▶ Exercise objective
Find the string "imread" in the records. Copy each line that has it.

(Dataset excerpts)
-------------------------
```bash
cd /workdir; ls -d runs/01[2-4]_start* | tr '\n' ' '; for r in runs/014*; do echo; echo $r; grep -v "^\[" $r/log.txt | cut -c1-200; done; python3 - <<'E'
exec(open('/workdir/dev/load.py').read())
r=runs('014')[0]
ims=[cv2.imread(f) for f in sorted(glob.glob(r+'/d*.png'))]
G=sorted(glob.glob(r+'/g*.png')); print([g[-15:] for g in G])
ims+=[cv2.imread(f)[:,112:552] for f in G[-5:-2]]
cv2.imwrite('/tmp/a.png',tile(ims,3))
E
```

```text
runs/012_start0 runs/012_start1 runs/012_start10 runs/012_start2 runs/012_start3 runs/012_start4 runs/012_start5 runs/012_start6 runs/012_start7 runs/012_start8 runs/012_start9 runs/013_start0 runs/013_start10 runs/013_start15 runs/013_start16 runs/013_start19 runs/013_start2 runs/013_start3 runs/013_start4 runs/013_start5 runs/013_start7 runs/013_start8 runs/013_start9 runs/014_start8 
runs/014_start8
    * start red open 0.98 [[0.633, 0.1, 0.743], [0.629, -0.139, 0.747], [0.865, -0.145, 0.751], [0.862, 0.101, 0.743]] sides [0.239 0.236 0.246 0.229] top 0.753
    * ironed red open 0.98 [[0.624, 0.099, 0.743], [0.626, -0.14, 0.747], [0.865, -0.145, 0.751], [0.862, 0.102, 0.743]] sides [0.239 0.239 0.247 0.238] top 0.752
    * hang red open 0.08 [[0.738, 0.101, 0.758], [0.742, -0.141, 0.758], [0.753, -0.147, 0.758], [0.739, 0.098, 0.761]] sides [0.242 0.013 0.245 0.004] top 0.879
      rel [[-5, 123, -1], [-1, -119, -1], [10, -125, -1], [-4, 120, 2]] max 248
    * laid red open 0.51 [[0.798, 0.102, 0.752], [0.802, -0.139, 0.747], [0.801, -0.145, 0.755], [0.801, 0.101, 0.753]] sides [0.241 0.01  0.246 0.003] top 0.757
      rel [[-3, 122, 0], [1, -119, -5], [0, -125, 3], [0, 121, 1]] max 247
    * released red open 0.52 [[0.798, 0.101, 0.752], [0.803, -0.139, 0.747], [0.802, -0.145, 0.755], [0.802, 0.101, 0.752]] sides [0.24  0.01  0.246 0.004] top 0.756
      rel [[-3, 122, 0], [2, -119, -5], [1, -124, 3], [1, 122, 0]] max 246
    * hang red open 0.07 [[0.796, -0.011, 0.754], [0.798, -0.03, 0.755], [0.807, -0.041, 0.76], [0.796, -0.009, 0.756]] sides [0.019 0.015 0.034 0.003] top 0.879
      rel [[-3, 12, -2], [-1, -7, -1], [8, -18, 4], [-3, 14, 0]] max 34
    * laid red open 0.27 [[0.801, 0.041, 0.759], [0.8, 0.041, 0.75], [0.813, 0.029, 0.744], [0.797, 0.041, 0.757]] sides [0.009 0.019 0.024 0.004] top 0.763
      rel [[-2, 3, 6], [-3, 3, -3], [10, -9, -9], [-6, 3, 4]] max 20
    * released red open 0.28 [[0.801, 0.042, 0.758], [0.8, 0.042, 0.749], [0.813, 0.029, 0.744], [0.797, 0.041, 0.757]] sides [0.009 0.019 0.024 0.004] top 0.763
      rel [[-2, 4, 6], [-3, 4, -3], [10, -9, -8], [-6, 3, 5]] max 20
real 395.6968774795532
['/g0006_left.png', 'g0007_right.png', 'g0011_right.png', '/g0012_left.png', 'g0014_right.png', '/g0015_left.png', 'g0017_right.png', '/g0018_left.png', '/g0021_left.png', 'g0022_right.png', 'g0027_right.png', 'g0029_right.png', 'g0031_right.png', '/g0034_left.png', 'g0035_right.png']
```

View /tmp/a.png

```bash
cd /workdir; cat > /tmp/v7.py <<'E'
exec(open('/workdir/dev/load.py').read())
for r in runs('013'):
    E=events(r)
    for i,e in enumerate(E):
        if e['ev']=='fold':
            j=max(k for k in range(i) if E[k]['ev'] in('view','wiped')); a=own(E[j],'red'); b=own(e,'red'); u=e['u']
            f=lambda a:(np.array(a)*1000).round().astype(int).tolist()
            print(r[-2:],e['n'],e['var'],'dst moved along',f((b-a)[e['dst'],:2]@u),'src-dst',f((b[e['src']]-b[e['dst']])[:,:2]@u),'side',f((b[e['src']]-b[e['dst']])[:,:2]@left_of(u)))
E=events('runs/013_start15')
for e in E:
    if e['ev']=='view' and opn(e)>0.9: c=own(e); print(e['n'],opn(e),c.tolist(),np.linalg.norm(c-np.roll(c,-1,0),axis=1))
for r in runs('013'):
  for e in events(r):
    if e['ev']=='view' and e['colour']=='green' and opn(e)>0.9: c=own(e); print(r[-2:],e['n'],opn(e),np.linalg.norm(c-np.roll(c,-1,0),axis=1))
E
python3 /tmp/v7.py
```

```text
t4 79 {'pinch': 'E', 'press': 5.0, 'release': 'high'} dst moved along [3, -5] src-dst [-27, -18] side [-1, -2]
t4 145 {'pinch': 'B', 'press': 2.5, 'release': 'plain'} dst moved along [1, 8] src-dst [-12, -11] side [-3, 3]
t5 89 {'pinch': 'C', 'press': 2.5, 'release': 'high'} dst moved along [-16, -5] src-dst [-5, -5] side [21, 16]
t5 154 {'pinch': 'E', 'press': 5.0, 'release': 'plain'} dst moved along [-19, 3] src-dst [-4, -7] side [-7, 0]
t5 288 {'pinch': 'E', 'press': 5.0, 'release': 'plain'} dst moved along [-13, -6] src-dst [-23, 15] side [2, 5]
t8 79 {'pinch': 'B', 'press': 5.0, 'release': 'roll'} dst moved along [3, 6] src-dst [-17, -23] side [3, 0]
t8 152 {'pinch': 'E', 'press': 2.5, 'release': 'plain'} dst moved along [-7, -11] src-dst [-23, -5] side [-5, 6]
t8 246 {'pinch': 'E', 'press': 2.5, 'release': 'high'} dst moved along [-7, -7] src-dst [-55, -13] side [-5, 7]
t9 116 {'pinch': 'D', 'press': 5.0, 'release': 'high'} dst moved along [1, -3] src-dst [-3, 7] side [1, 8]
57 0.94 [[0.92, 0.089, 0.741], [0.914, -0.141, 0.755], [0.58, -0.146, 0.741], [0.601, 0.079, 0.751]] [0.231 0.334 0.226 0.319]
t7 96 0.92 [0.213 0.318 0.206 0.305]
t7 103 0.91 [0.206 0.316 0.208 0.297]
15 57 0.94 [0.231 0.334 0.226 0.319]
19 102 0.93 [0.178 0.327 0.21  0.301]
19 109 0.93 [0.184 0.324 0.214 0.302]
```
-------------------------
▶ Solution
ims=[cv2.imread(f) for f in sorted(glob.glob(r+'/d*.png'))]
ims+=[cv2.imread(f)[:,112:552] for f in G[-5:-2]]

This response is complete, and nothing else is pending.